Вольева расслабленно откинулась в кресле, приказывая звуковой системе усилить громкость этих печальных космических стонов. Сигнал, говорящий о человеческом присутствии, казалось бы, должен делать звезды чуть менее далекими и холодными, – но у него совершенно обратный эффект. Так и байки о призраках, звучащие возле ночного костра, лишь сгущают мрак за пределами освещенного круга. На какое-то мгновение ей подумалось, что вера в духов, населяющих пространства космоса за бортом, вполне имеет право на существование.


– Заметила что-нибудь? – спросил Силвест.

Стена состояла из гранитных V-образных блоков. В пяти местах она прерывалась воротами и домиками для охраны. Над воротами высились изваяния голов амарантийцев, но не в реалистическом стиле, а в сходном с искусством Юкатана. Фреска, тянущаяся вдоль всей наружной поверхности стены, была изготовлена из керамических плиток и изображала амарантийцев при исполнении различных общественных обязанностей.

Паскаль помолчала, прежде чем ответить. Ее взгляд надолго задерживался на различных фрагментах фрески.

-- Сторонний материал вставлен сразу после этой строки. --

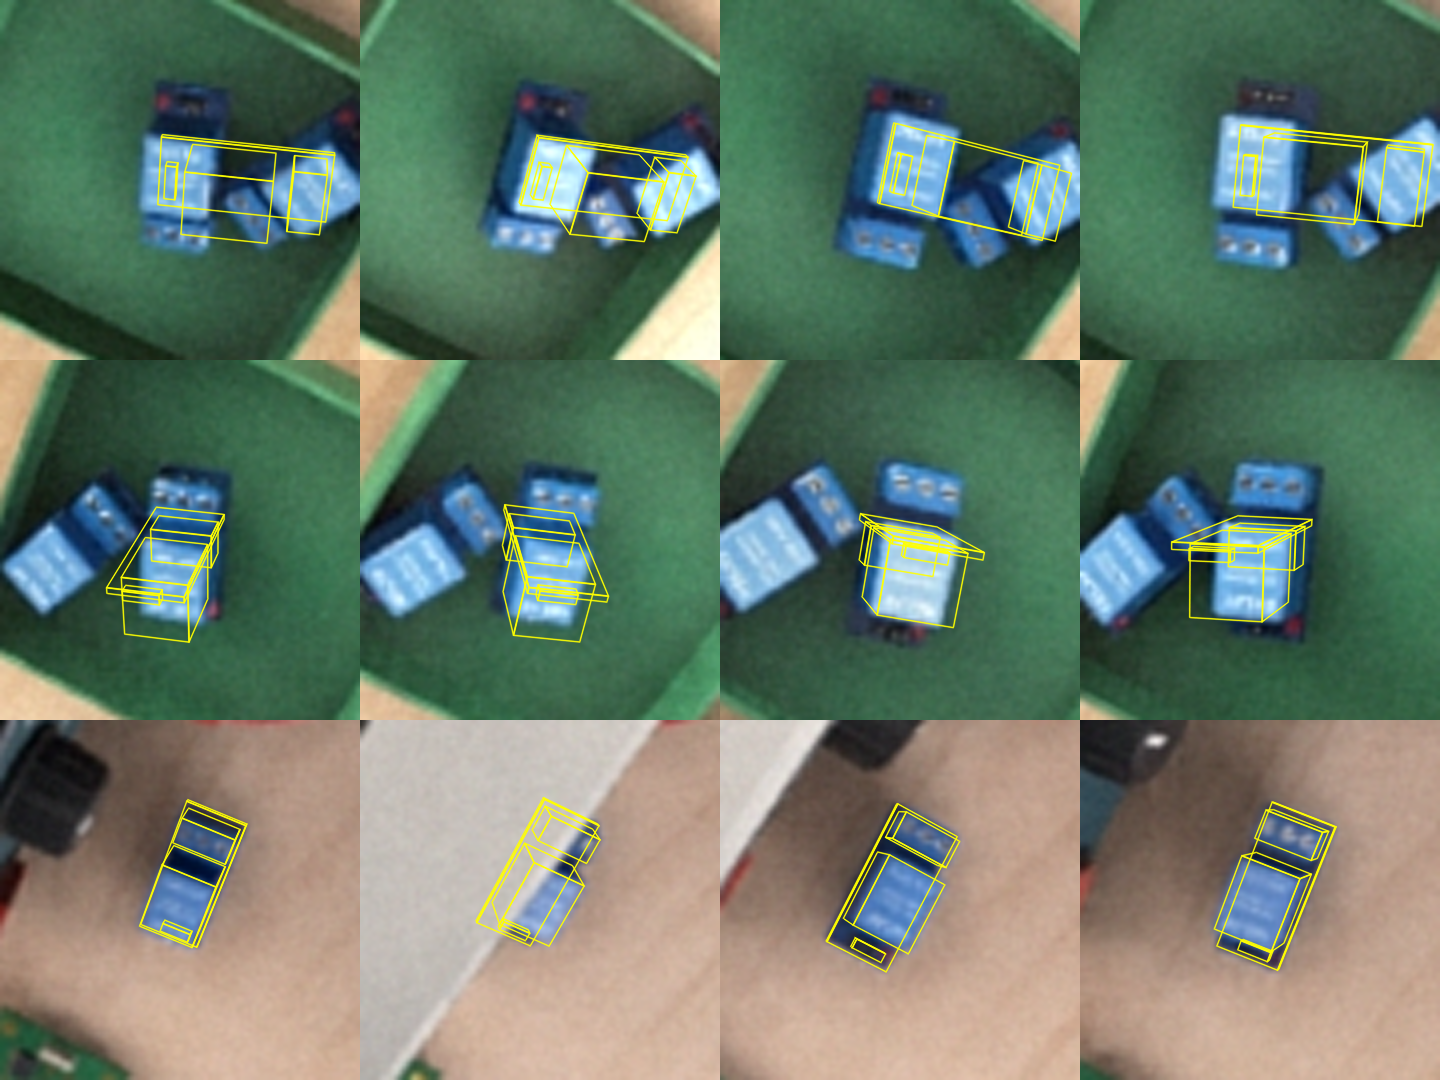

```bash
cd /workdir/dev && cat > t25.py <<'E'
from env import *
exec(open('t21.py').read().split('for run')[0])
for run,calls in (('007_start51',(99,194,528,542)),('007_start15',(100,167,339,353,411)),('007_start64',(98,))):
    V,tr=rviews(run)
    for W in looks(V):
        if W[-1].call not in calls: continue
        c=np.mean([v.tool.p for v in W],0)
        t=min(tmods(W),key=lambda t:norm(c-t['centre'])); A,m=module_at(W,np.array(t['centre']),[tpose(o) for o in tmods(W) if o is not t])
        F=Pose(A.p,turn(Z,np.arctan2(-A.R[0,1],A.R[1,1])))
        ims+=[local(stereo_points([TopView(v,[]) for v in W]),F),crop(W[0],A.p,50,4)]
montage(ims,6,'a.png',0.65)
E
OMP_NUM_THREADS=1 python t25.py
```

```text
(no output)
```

Вот персонажи несут какие-то сельскохозяйственные орудия, мало чем отличающиеся от известных из истории земного земледелия. Вот они тащат пики, луки, что-то вроде мушкетов, но позы вовсе не похожи на позы сражающихся – силуэты формализованы и статичны, будто извлечены из глубин египетского искусства. Были там и амарантийские хирурги, и каменотесы, и астрономы (оказывается, этот народ изобрел и зеркальный, и линзовый телескоп, что подтвердили и позднейшие раскопки), и картографы, и стекольщики, и погонщики воздушных змеев, и художники. Под каждой символической фигурой тянулась бимодальная цепочка иероглифов, выполненных золотом и синим кобальтом, которые обозначали род занятий данного персонажа.

– Ни у кого нет крыльев, – сказала Паскаль.

– Верно, – отозвался Силвест. – Если и были раньше, то превратились в руки.

– Но чем тебе не нравится крылатая статуя? Люди тоже никогда не имели крыльев, но это не помешало им придумать ангелов! Меня бы, скорее, удивило, что биологический вид, который когда-то обладал крыльями, так редко упоминает их в своем искусстве.